Department of Computer Engineering, Yıldız Technical University, Istanbul, Turkey; Health Institutes of Türkiye, Istanbul, Turkey.
Department of Computer Engineering, Yıldız Technical University, Istanbul, Turkey; BILGEM TUBITAK, Kocaeli, Turkey.
Lab Invest. 2024 Oct;104(10):102130. doi: 10.1016/j.labinv.2024.102130. Epub 2024 Sep 2.
In digital pathology, accurate mitosis detection in histopathological images is critical for cancer diagnosis and prognosis. However, this remains challenging due to the inherent variability in cell morphology and the domain shift problem. This study introduces ConvNext Mitosis Identification-You Only Look Once (CNMI-YOLO), a new 2-stage deep learning method that uses the YOLOv7 architecture for cell detection and the ConvNeXt architecture for cell classification. The goal is to improve the identification of mitosis in different types of cancers. We utilized the Mitosis Domain Generalization Challenge 2022 data set in the experiments to ensure the model's robustness and success across various scanners, species, and cancer types. The CNMI-YOLO model demonstrates superior performance in accurately detecting mitotic cells, significantly outperforming existing models in terms of precision, recall, and F1 score. The CNMI-YOLO model achieved an F1 score of 0.795 on the Mitosis Domain Generalization Challenge 2022 and demonstrated robust generalization with F1 scores of 0.783 and 0.759 on the external melanoma and sarcoma test sets, respectively. Additionally, the study included ablation studies to evaluate various object detection and classification models, such as Faster-RCNN and Swin Transformer. Furthermore, we assessed the model's robustness performance on unseen data, confirming its ability to generalize and its potential for real-world use in digital pathology, using soft tissue sarcoma and melanoma samples not included in the training data set.

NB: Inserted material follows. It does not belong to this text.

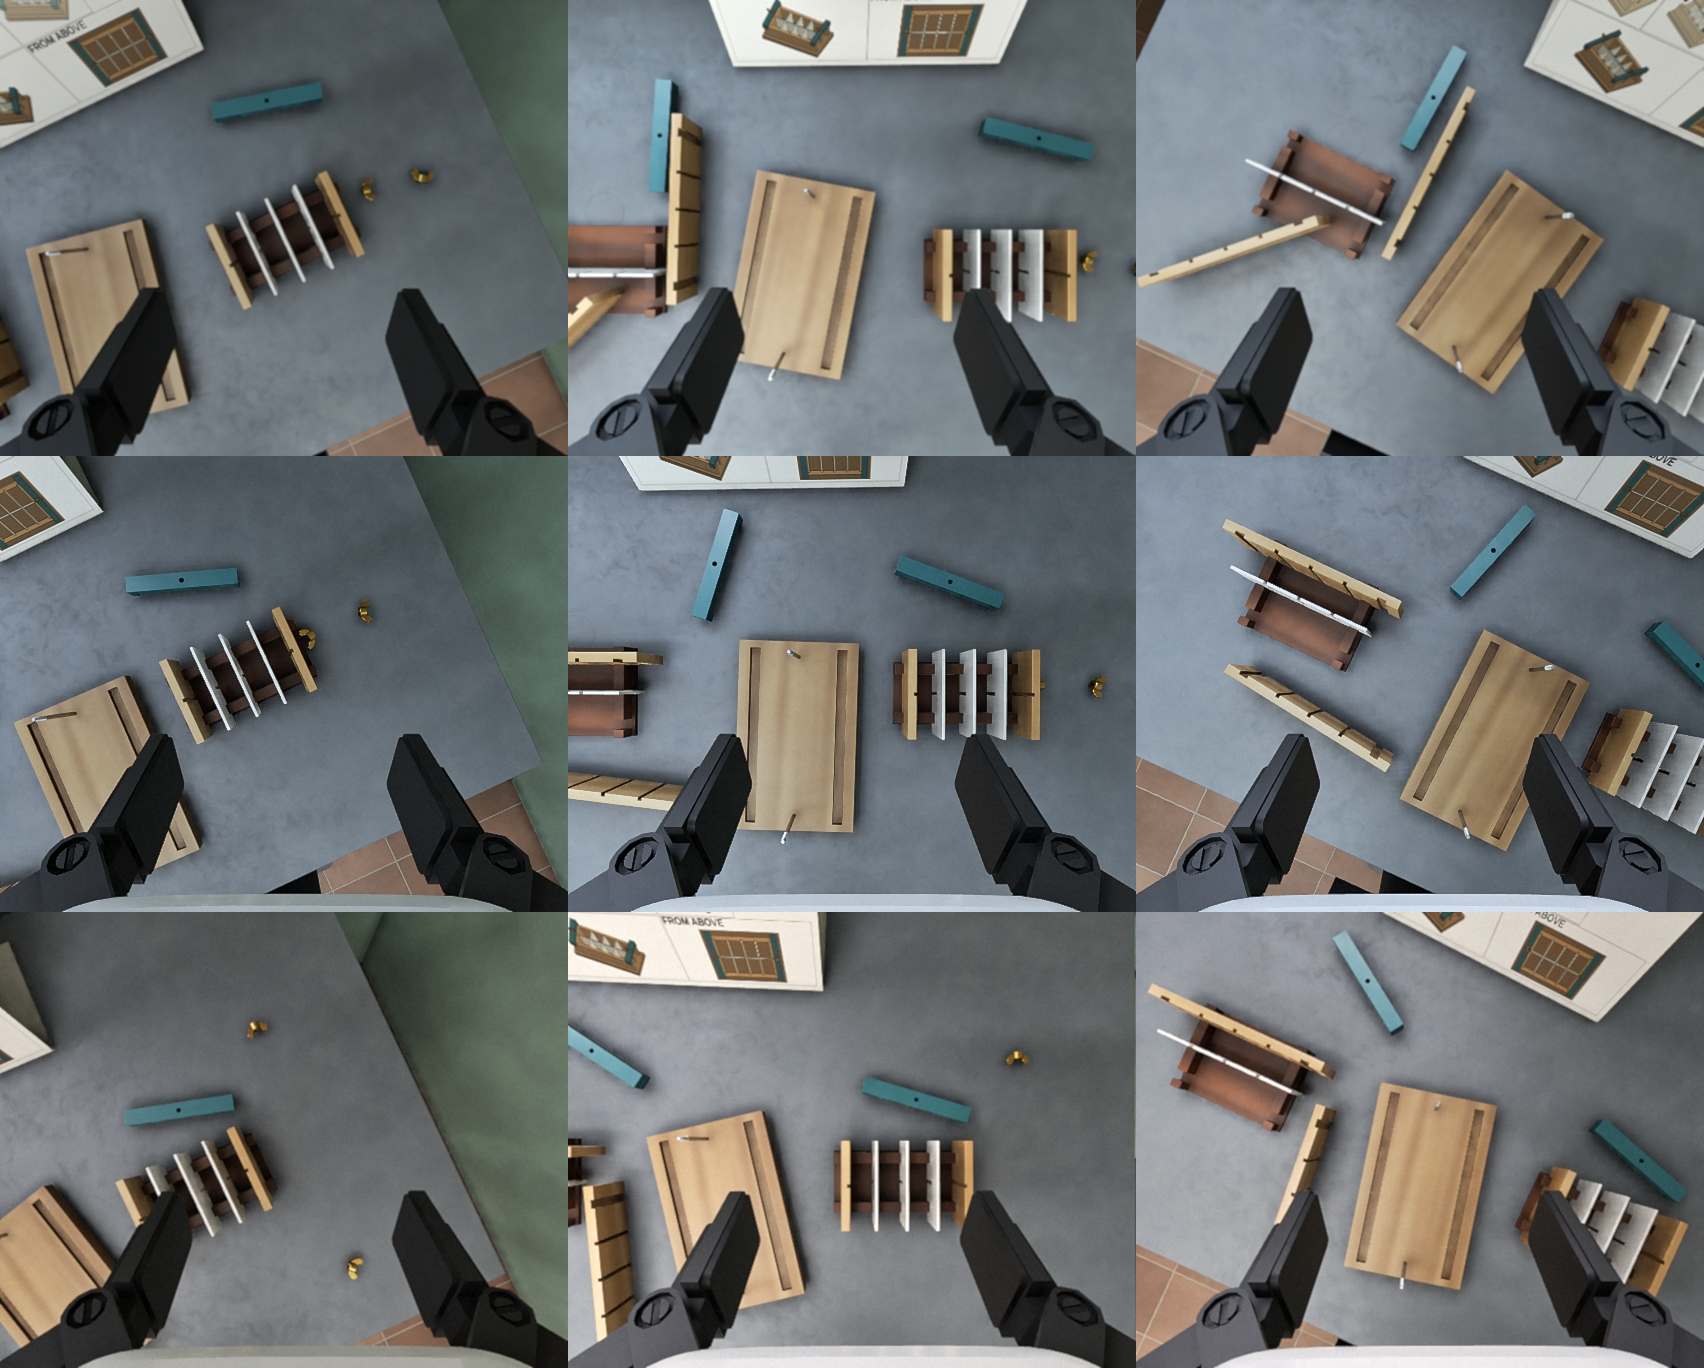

在数字病理学中,准确检测组织病理学图像中的有丝分裂对于癌症的诊断和预后至关重要。然而,由于细胞形态的固有可变性和领域转移问题,这仍然具有挑战性。本研究介绍了 ConvNext 有丝分裂识别-只看一次(CNMI-YOLO),这是一种新的两阶段深度学习方法,使用 YOLOv7 架构进行细胞检测,使用 ConvNeXt 架构进行细胞分类。目标是提高不同类型癌症中对有丝分裂的识别能力。我们在实验中利用了 2022 年有丝分裂领域泛化挑战数据集,以确保模型在各种扫描仪、物种和癌症类型中具有鲁棒性和成功性。CNMI-YOLO 模型在准确检测有丝分裂细胞方面表现出卓越的性能,在精度、召回率和 F1 分数方面明显优于现有模型。CNMI-YOLO 模型在 2022 年有丝分裂领域泛化挑战中获得了 0.795 的 F1 分数,并在外部黑色素瘤和肉瘤测试集上分别获得了 0.783 和 0.759 的稳健泛化 F1 分数。此外,该研究还包括消融研究,以评估各种目标检测和分类模型,如 Faster-RCNN 和 Swin Transformer。此外,我们评估了模型在未见数据上的稳健性性能,证实了其泛化能力以及在数字病理学中实际应用的潜力,使用了未包含在训练数据集的软组织肉瘤和黑色素瘤样本。